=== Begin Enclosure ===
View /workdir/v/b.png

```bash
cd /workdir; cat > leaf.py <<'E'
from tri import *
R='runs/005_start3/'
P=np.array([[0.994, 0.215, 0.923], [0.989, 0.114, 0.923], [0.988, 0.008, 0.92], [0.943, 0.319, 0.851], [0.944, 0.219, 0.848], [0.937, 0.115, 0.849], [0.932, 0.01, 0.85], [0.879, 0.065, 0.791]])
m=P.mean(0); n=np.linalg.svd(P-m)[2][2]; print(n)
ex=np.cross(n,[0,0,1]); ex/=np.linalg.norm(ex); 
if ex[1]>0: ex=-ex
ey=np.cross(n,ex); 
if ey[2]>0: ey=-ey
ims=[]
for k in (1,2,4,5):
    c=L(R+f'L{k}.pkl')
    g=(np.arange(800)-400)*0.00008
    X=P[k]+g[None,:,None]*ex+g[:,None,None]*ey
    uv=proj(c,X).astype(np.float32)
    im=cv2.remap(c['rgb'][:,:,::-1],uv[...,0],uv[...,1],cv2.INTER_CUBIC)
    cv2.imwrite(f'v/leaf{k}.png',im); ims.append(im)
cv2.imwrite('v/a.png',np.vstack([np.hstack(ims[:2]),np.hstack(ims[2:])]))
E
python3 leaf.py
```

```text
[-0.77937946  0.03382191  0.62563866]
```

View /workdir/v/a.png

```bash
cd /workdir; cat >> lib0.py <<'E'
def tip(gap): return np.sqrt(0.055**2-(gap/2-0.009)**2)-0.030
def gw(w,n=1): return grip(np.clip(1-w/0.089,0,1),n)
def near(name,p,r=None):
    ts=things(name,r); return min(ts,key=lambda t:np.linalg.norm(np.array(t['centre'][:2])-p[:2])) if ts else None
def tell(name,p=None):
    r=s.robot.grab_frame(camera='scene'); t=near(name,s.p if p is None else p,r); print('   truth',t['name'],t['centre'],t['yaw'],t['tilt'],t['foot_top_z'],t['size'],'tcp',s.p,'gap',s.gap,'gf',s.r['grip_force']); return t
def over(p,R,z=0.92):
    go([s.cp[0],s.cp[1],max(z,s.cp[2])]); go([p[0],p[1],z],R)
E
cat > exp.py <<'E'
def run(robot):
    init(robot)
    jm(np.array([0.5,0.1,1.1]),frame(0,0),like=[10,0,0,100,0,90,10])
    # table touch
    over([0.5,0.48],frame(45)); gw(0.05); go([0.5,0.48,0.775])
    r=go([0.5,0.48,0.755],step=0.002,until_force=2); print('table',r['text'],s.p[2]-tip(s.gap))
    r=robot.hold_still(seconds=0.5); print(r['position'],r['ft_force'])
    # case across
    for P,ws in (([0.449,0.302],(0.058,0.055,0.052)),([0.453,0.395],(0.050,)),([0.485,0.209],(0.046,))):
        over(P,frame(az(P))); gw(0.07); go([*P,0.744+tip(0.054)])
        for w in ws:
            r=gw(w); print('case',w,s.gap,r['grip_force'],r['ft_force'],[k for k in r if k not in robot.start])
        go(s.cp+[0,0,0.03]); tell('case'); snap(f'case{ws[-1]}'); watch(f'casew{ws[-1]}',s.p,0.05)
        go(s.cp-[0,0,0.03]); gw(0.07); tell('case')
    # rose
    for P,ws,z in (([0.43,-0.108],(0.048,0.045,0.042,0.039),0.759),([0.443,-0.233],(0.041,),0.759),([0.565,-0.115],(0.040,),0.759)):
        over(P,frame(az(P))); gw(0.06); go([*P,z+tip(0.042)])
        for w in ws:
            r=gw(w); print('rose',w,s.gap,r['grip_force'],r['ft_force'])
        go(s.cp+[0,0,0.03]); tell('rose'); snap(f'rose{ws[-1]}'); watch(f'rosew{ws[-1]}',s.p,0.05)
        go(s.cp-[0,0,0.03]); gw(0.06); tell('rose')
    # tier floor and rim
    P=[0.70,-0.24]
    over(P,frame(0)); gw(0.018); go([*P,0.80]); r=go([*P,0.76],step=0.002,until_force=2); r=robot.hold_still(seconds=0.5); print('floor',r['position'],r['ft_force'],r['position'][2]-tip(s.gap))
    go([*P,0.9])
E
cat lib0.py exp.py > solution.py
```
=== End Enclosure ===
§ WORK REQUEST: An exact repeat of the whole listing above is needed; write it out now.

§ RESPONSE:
View /workdir/v/b.png

```bash
cd /workdir; cat > leaf.py <<'E'
from tri import *
R='runs/005_start3/'
P=np.array([[0.994, 0.215, 0.923], [0.989, 0.114, 0.923], [0.988, 0.008, 0.92], [0.943, 0.319, 0.851], [0.944, 0.219, 0.848], [0.937, 0.115, 0.849], [0.932, 0.01, 0.85], [0.879, 0.065, 0.791]])
m=P.mean(0); n=np.linalg.svd(P-m)[2][2]; print(n)
ex=np.cross(n,[0,0,1]); ex/=np.linalg.norm(ex); 
if ex[1]>0: ex=-ex
ey=np.cross(n,ex); 
if ey[2]>0: ey=-ey
ims=[]
for k in (1,2,4,5):
    c=L(R+f'L{k}.pkl')
    g=(np.arange(800)-400)*0.00008
    X=P[k]+g[None,:,None]*ex+g[:,None,None]*ey
    uv=proj(c,X).astype(np.float32)
    im=cv2.remap(c['rgb'][:,:,::-1],uv[...,0],uv[...,1],cv2.INTER_CUBIC)
    cv2.imwrite(f'v/leaf{k}.png',im); ims.append(im)
cv2.imwrite('v/a.png',np.vstack([np.hstack(ims[:2]),np.hstack(ims[2:])]))
E
python3 leaf.py
```

```text
[-0.77937946  0.03382191  0.62563866]
```

View /workdir/v/a.png

```bash
cd /workdir; cat >> lib0.py <<'E'
def tip(gap): return np.sqrt(0.055**2-(gap/2-0.009)**2)-0.030
def gw(w,n=1): return grip(np.clip(1-w/0.089,0,1),n)
def near(name,p,r=None):
    ts=things(name,r); return min(ts,key=lambda t:np.linalg.norm(np.array(t['centre'][:2])-p[:2])) if ts else None
def tell(name,p=None):
    r=s.robot.grab_frame(camera='scene'); t=near(name,s.p if p is None else p,r); print('   truth',t['name'],t['centre'],t['yaw'],t['tilt'],t['foot_top_z'],t['size'],'tcp',s.p,'gap',s.gap,'gf',s.r['grip_force']); return t
def over(p,R,z=0.92):
    go([s.cp[0],s.cp[1],max(z,s.cp[2])]); go([p[0],p[1],z],R)
E
cat > exp.py <<'E'
def run(robot):
    init(robot)
    jm(np.array([0.5,0.1,1.1]),frame(0,0),like=[10,0,0,100,0,90,10])
    # table touch
    over([0.5,0.48],frame(45)); gw(0.05); go([0.5,0.48,0.775])
    r=go([0.5,0.48,0.755],step=0.002,until_force=2); print('table',r['text'],s.p[2]-tip(s.gap))
    r=robot.hold_still(seconds=0.5); print(r['position'],r['ft_force'])
    # case across
    for P,ws in (([0.449,0.302],(0.058,0.055,0.052)),([0.453,0.395],(0.050,)),([0.485,0.209],(0.046,))):
        over(P,frame(az(P))); gw(0.07); go([*P,0.744+tip(0.054)])
        for w in ws:
            r=gw(w); print('case',w,s.gap,r['grip_force'],r['ft_force'],[k for k in r if k not in robot.start])
        go(s.cp+[0,0,0.03]); tell('case'); snap(f'case{ws[-1]}'); watch(f'casew{ws[-1]}',s.p,0.05)
        go(s.cp-[0,0,0.03]); gw(0.07); tell('case')
    # rose
    for P,ws,z in (([0.43,-0.108],(0.048,0.045,0.042,0.039),0.759),([0.443,-0.233],(0.041,),0.759),([0.565,-0.115],(0.040,),0.759)):
        over(P,frame(az(P))); gw(0.06); go([*P,z+tip(0.042)])
        for w in ws:
            r=gw(w); print('rose',w,s.gap,r['grip_force'],r['ft_force'])
        go(s.cp+[0,0,0.03]); tell('rose'); snap(f'rose{ws[-1]}'); watch(f'rosew{ws[-1]}',s.p,0.05)
        go(s.cp-[0,0,0.03]); gw(0.06); tell('rose')
    # tier floor and rim
    P=[0.70,-0.24]
    over(P,frame(0)); gw(0.018); go([*P,0.80]); r=go([*P,0.76],step=0.002,until_force=2); r=robot.hold_still(seconds=0.5); print('floor',r['position'],r['ft_force'],r['position'][2]-tip(s.gap))
    go([*P,0.9])
E
cat lib0.py exp.py > solution.py
```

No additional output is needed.